Ortswechsel. Als Anfang März in Niederösterreich gewählt wurde, waren etwa zwölf Prozent der Wahlberechtigten Zweitwohnsitzer unterschiedlichster Qualität: Sie brauchen den Hauptwohnsitz in Wien fürs Parkpickerl, sie haben ein Wochenendhaus auf dem Land, oder sie sind aus Sentimentalitätsgründen in der alten Heimat gemeldet.

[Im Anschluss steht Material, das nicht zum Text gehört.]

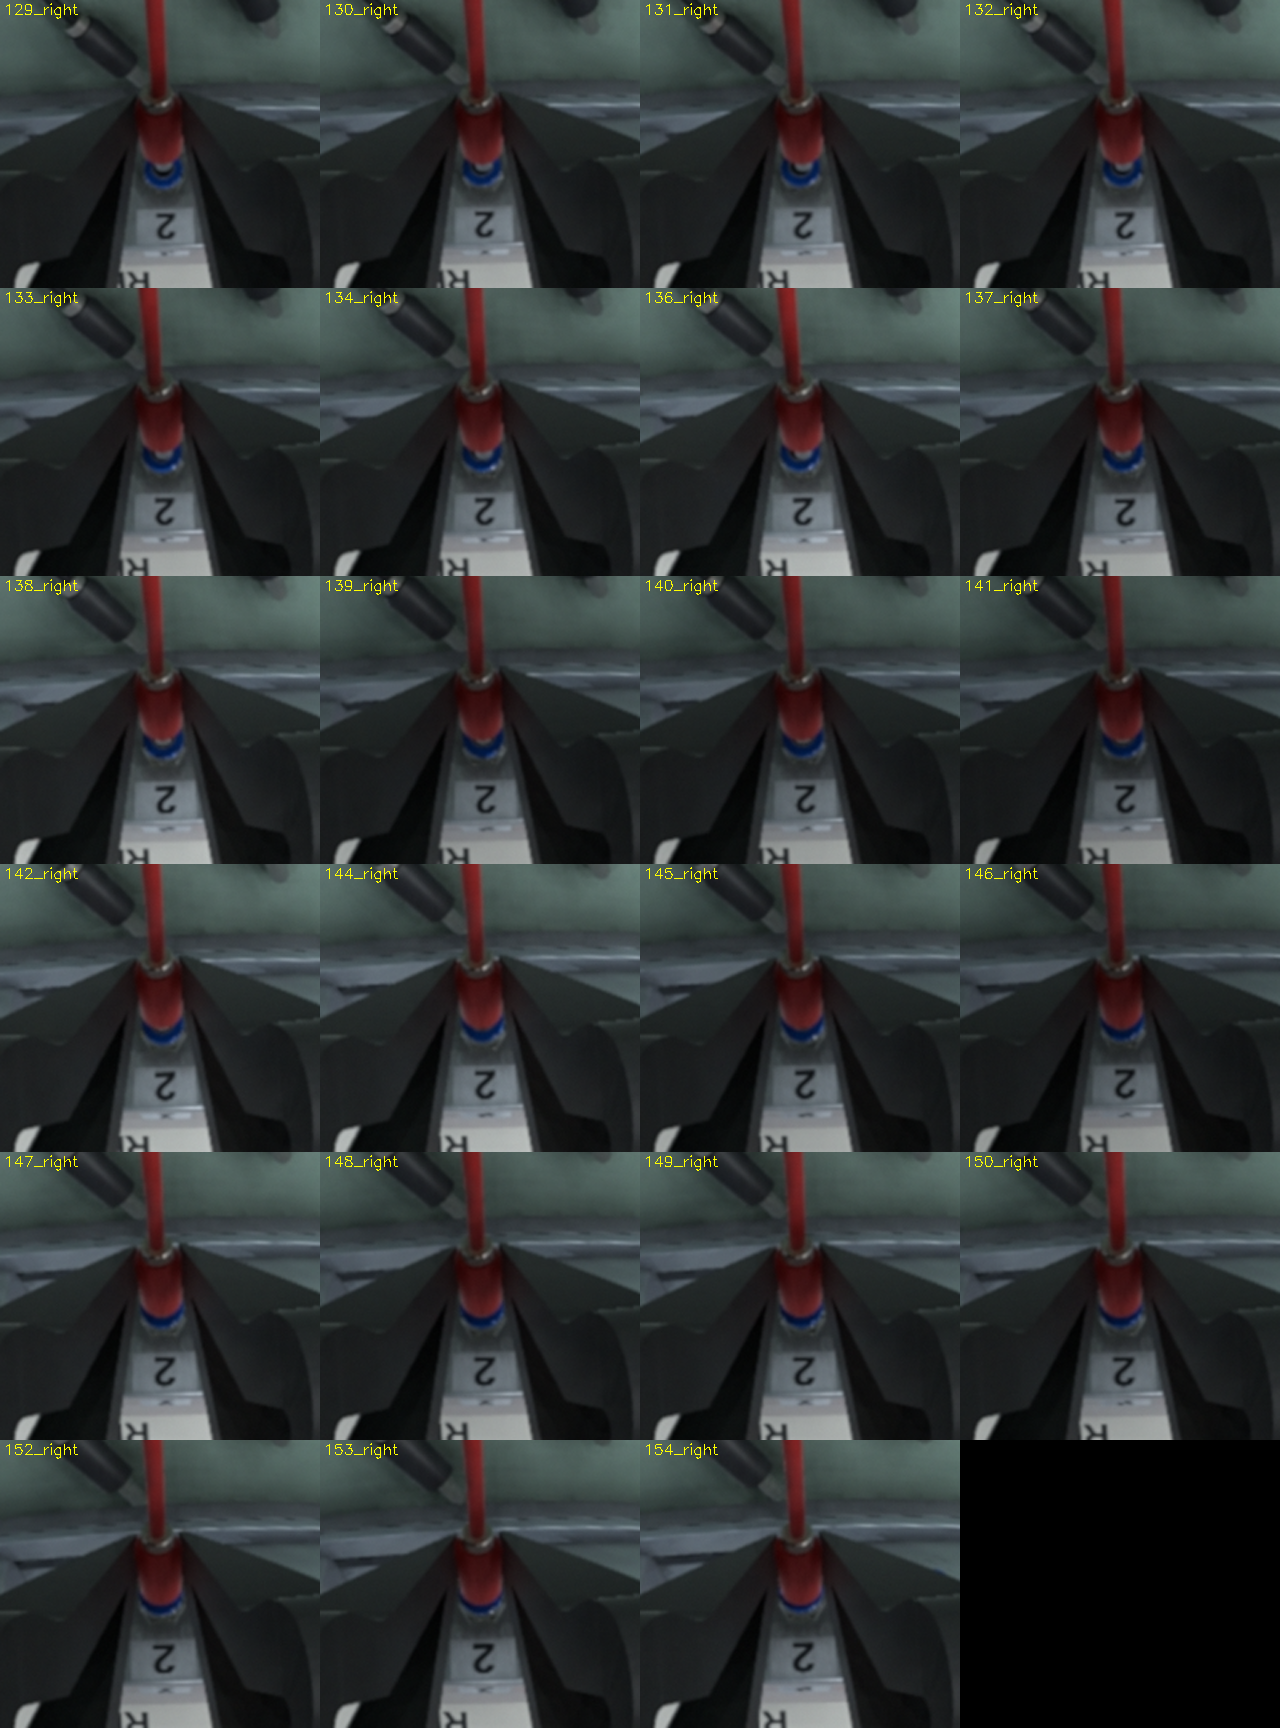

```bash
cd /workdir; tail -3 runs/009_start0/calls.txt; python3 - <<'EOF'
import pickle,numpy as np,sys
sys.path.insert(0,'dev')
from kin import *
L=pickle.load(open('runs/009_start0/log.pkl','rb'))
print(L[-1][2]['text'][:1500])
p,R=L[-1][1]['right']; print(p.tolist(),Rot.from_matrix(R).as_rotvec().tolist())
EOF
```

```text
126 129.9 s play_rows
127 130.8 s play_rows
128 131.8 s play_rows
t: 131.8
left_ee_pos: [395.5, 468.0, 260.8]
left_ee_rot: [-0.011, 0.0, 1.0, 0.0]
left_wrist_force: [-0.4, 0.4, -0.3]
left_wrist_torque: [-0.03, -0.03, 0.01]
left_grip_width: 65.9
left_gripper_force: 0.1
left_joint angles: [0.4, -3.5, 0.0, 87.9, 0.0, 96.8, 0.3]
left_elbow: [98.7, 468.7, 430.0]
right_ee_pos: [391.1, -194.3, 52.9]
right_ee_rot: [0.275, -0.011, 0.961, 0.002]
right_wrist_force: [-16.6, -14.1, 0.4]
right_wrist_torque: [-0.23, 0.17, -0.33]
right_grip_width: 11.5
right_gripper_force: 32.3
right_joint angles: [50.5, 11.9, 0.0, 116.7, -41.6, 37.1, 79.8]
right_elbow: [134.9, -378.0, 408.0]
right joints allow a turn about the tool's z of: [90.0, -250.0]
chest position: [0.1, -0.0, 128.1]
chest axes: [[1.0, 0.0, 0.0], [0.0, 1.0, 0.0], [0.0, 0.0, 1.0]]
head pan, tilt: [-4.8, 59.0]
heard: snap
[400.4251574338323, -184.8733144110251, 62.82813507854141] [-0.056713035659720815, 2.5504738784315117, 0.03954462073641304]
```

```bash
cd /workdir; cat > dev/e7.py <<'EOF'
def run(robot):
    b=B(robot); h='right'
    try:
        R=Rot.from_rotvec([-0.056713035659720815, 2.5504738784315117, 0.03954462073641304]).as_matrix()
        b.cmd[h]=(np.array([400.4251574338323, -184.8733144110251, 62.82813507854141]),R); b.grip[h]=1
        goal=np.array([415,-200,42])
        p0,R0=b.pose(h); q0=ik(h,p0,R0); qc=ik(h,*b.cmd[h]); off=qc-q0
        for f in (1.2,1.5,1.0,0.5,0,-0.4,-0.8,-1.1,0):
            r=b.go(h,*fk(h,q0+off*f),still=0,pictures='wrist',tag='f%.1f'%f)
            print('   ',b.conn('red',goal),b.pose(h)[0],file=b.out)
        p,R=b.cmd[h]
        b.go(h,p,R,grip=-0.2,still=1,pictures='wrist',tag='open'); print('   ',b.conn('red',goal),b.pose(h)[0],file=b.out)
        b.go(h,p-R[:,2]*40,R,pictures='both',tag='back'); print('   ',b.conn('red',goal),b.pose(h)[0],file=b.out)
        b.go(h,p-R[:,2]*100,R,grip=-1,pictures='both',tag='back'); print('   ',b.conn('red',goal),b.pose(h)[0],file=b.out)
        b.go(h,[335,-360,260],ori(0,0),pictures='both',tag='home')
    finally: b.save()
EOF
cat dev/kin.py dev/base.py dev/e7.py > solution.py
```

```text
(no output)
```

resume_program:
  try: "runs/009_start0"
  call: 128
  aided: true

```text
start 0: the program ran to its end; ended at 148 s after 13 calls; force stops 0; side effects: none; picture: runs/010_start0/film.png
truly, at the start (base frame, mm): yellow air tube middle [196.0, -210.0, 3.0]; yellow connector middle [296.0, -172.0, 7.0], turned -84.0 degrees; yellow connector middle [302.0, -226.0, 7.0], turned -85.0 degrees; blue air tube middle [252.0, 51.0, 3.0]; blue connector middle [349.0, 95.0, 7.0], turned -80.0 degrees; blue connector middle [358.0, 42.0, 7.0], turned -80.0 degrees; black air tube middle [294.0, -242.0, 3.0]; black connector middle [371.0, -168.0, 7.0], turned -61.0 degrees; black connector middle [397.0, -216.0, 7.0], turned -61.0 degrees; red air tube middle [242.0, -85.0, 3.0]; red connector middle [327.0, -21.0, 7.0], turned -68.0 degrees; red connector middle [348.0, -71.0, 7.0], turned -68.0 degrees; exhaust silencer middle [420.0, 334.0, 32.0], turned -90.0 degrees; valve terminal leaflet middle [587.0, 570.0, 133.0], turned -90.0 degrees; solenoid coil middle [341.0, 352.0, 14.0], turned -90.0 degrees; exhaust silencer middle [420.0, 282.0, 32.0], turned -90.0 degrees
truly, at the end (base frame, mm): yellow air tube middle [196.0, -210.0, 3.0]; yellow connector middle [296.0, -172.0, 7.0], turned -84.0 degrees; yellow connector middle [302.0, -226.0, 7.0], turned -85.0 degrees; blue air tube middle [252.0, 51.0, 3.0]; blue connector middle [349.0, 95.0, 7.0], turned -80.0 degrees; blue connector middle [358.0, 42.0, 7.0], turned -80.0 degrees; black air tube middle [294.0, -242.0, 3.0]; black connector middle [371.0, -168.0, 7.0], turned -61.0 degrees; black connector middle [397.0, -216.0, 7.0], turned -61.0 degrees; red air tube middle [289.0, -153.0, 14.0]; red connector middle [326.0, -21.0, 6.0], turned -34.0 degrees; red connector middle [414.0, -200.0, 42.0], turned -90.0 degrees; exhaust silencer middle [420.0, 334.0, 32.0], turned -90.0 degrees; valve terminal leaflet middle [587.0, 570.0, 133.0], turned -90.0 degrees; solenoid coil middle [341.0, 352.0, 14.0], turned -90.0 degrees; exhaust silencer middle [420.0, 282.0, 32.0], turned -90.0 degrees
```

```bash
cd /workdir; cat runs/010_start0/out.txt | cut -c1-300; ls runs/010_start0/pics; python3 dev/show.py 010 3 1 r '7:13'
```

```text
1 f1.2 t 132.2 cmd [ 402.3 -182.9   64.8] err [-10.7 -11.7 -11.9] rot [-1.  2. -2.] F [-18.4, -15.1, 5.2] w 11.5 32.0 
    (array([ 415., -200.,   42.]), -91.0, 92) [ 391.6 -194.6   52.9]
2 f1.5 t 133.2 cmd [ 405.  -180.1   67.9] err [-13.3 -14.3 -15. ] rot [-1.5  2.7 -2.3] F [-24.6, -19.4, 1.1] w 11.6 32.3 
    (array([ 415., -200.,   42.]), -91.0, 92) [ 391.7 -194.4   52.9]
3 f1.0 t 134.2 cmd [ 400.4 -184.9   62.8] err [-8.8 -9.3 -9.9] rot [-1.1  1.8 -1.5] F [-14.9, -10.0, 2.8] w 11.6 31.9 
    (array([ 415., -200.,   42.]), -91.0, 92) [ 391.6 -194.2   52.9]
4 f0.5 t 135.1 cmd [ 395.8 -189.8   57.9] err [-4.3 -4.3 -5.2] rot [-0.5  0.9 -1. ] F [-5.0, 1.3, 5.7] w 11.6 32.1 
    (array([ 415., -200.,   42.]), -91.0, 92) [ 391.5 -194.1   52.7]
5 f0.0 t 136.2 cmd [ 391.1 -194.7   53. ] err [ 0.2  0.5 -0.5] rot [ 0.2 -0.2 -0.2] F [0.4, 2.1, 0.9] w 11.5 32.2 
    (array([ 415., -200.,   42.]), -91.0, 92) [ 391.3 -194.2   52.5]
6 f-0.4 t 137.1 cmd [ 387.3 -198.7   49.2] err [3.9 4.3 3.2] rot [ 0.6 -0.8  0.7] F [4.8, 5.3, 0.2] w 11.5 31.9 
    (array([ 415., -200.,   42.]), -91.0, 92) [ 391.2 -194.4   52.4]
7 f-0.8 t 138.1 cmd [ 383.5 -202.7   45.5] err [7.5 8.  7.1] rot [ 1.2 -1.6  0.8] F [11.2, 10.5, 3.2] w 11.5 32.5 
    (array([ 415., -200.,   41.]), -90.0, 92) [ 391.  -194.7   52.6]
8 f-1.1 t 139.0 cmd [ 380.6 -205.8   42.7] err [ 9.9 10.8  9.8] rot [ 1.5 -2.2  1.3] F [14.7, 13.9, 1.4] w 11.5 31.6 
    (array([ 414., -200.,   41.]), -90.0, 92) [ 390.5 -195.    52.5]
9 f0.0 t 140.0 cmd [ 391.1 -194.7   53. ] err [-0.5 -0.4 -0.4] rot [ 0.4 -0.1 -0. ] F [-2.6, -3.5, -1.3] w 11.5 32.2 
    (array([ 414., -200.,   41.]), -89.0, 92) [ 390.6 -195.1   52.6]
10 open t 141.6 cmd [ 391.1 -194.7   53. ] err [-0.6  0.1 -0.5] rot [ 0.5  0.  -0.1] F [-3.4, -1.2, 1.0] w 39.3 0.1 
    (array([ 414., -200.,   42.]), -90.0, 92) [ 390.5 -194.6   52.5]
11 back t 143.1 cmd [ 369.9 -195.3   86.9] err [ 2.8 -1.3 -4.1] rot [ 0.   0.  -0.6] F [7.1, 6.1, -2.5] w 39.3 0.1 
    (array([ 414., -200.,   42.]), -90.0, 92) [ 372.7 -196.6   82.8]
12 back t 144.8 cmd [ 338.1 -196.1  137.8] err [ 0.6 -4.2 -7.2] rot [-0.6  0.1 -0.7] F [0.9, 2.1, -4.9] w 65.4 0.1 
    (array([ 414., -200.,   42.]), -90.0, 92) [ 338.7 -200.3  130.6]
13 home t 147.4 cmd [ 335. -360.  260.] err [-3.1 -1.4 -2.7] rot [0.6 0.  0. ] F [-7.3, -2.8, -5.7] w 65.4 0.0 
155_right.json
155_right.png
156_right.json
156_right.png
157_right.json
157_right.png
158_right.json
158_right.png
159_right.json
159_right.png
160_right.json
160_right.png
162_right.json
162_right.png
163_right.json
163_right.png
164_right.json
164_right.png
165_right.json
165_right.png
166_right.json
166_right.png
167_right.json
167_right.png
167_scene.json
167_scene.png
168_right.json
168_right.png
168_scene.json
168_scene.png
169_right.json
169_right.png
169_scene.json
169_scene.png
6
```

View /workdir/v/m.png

Während der Staat in puncto Wahlrecht also keinen Unterschied zwischen Teilzeit- und Vollzeit-Niederösterreichern macht, ist er bei Ausländern in ganz Österreich ziemlich pingelig, selbst wenn sie schon seit vielen Jahren ihren Lebensmittelpunkt hierzulande haben. Zuwanderer müssen Deutsch lernen und Steuern zahlen, gleichzeitig verwehrt man ihnen elementare Rechte. Wegen der Angst vor populistischen Reflexen? Oder weil das die Staatsbürgerschaft attraktiver machen soll, wie der Integrationsstaatssekretär argumentiert? Die vielbeschworene Lust auf Partizipation entsteht so jedenfalls nicht; stattdessen steigt eher das Frustlevel jener, die gar nicht wählen dürfen. (Andrea Heigl, DER STANDARD, 20.3.2013)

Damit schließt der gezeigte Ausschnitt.